« Soit l’auteur est un imbécile, soit c’est vous »
Boris Senff
24 heures, 10 février 2012
Patrik Ourednik, écrivain tchèque exilé en France, publie de front un antiroman hilarant et des poèmes à la sève caustique.
Patrik Ourednik soigne son originalité. Apparu sur la scène littéraire en 2004 avec son livre Europeana, l’écrivain tchèque exilé en France réalisait avec ce récit une saisissante synthèse de l’histoire européenne du XXe siècle en accolant et télescopant des bribes historiques jusqu’à parvenir à un sentiment d’absurdité assez pertinent.
Cette année, l’écrivain de 54 ans n’a toujours pas désarmé son anticonformisme et revient avec deux publications conjointes chez Allia, de visées apparentes très différentes. Classé sans suite se présente comme un roman, tandis que Le silence aussi comme un recueil de poèmes. S’il débute à la façon d’un roman de Queneau plus chargé en salacité et mauvais esprit (tchèque), le roman d’Ourednik s’avère un piège pour le lecteur, et le Prague dans lequel évoluent ses personnages un décor de carton-pâte.
Les pistes de l’intrigue s’égarent, ne mènent nulle part. Page 98, l’auteur ne s’en cache pas : « Lecteur ! Notre récit vous paraît dispersé ? (…) Gardez espoir : soit l’auteur est un imbécile, soit c’est vous ; les chances sont égales. » L’égalité en question est toute théorique, comme le démontre une sorte de postface où, sous pseudo, Ourednik éclaire et justifie cet inachèvement machiavélique. Frustrant les attentes ouvertes par un roman, Classé sans suite déjoue le conformisme romanesque, avec un humour qui rend la démarche supportable. On savait le Tchèque rétif au code, son antiroman confirme un nihilisme ludique et critique (le roman comme machine à ressasser inlassablement les mêmes intrigues délassantes).

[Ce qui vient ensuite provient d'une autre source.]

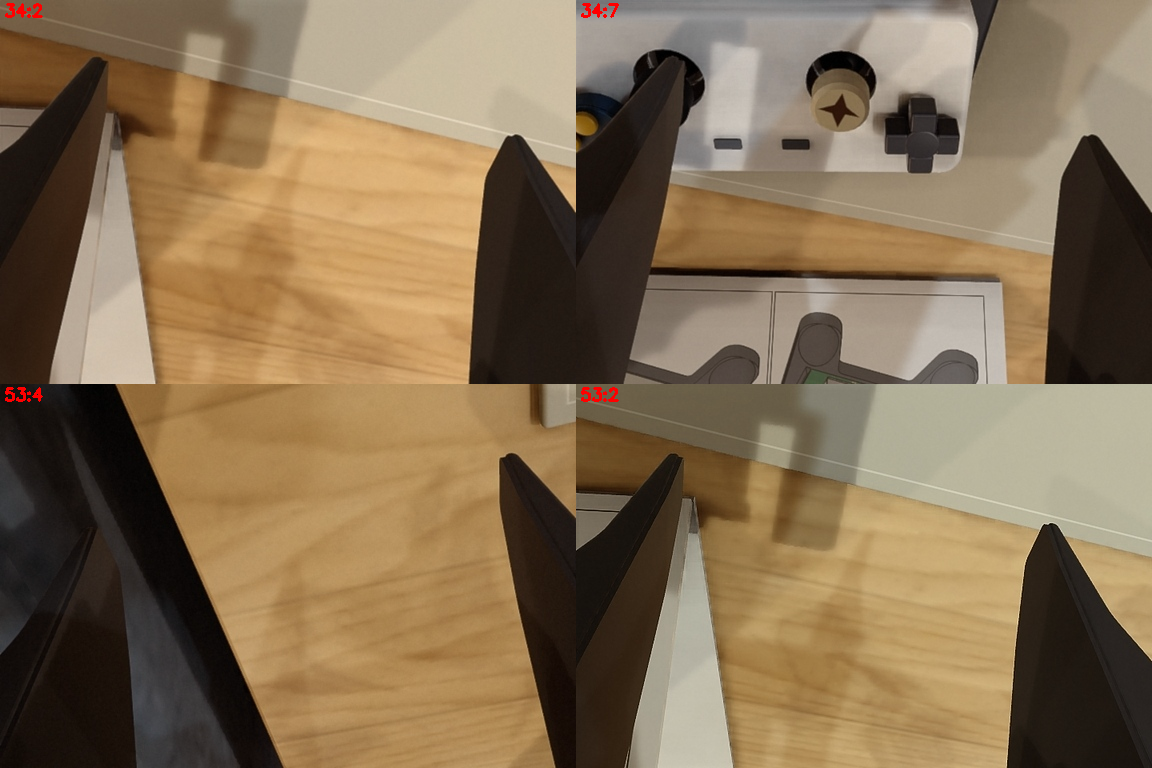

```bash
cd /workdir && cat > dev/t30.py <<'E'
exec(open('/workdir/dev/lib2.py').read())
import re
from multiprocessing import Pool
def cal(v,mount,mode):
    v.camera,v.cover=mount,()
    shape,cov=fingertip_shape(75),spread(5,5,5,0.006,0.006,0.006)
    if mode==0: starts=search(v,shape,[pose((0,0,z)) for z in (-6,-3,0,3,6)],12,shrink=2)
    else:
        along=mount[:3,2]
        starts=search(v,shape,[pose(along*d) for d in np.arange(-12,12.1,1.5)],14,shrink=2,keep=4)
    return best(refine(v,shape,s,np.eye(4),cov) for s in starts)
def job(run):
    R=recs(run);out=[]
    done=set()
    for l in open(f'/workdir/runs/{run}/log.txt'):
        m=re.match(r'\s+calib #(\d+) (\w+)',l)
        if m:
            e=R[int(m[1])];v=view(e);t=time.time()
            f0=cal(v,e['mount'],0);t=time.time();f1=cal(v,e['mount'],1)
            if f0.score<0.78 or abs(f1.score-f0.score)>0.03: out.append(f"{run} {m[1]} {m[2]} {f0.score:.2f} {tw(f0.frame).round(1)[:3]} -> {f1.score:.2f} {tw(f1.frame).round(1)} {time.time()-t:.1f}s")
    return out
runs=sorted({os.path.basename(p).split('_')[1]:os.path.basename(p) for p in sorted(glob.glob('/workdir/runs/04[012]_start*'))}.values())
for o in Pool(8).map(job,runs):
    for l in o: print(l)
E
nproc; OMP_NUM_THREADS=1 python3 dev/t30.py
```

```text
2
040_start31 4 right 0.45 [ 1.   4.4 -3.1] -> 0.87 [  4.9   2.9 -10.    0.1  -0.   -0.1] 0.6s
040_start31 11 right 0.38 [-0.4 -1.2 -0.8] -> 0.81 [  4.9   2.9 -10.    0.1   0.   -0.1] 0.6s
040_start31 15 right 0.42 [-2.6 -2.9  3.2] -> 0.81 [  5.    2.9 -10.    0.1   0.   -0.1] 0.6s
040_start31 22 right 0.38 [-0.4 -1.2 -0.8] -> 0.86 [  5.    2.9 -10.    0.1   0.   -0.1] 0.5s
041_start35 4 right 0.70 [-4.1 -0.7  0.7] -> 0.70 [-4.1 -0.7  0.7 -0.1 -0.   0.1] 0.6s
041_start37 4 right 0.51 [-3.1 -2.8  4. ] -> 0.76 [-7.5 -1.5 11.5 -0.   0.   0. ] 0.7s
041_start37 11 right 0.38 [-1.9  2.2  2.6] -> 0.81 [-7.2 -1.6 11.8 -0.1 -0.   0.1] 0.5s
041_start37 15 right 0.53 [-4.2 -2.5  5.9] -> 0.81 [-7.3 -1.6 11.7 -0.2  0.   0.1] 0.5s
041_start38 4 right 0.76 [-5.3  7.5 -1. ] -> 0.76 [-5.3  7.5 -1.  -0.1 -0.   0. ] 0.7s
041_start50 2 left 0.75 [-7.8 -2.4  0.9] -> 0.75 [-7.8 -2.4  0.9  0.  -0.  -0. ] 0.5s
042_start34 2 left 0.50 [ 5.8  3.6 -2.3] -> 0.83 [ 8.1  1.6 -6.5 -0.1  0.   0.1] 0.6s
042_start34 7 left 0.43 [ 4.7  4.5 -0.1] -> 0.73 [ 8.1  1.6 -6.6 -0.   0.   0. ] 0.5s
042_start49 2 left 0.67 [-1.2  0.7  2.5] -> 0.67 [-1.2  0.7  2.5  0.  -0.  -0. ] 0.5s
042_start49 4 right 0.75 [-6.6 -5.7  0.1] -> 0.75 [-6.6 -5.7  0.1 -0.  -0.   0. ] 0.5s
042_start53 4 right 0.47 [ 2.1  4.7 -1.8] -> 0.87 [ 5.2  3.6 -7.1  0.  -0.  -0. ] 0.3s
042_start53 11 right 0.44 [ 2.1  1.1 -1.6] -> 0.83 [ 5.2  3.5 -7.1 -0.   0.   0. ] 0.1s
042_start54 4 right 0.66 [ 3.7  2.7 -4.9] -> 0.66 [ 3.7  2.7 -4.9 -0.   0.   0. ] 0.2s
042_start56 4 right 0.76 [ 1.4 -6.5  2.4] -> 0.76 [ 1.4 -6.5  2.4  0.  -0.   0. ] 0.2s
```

La parution simultanée du Silence aussi et ses 55 petits textes donne une piste de plus sur les intentions littéraires d’Ourednik. Ces poèmes, aussi vigoureux et polymorphes que minimalistes, revivifient avec éclat un genre donné pour moribond (si ce n’est tout à fait mort) qui, malgré le récent Prix Nobel de littérature, a perdu de son attrait. Il y est question du brouhaha, du trop-plein de mots, de répétition et de mort. Le sarcasme y est toujours tenu à distance par un pathétique mesuré, voire enjoué. « Le silence en dit long / Pour peu qu’il soit partagé. » Certains auteurs à succès feraient bien de le méditer au moment de signer leurs à-valoir.